In a new research study, City Biomedical Imaging academic, Dr Constantino Carlos Reyes Aldasoro, categorises and examines four different types of model related to cancerous tumours.
By Mr John Stevenson (Senior Communications Officer), Published
The term model is employed quite widely in science and technology.
Researchers in disciplines such as biology, computing, engineering and mathematics each have their own understanding and meaning of what a model is meant to be.

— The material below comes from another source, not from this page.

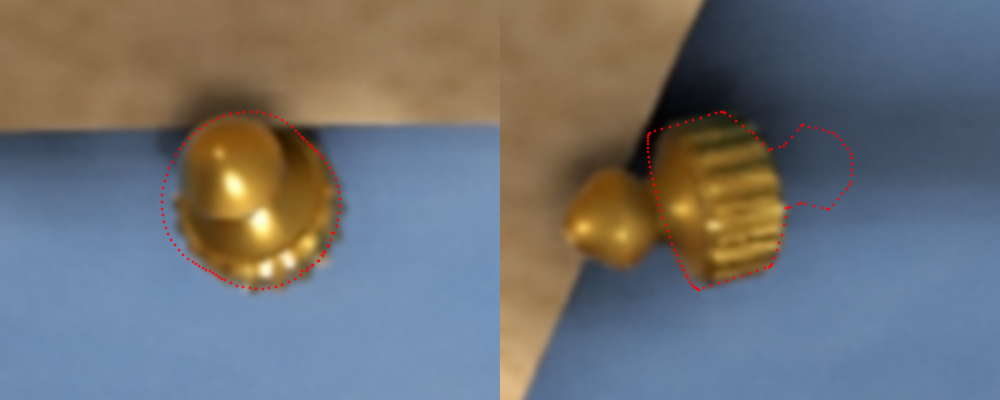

In a timely paper published in the journal Cancers, City, University of London Biomedical Imaging academic, Dr Constantino Carlos Reyes Aldasoro, reviews the use of the word model as it relates to cancer research and the specific area of the microenvironment surrounding a cancer tumour.
He then groups different definitions of model into four categories: model organisms, in vitro models, mathematical models and computational models, and explores what is meant in each case, looking at the advantages and disadvantages of the different models presented.
Next, Dr Reyes Aldasoro carries out a quantitative investigation of the scientific publications listed in the database of the United States National Library of Medicine by counting the frequency in the use of these terms, as well as the components of the microenvironments and the organs modelled with these techniques.
In his conclusion, Dr Reyes Aldasoro makes the point that while ‘model organism’ has been the most common setting for investigations of the tumour environment, there has been a marginal decrease in the numbers of this description in recent years as tracked by PubMed.
In his analysis over the past two years, in vitro models have also shown a slowdown.
However, he makes the case that “the number of entries using mathematical models grew steadily and are now as common as the number of entries for in vivo models. The use of computational models also grew, especially agent-based models and convolutional neural networks. It will be interesting to see how these trends continue in the near future”.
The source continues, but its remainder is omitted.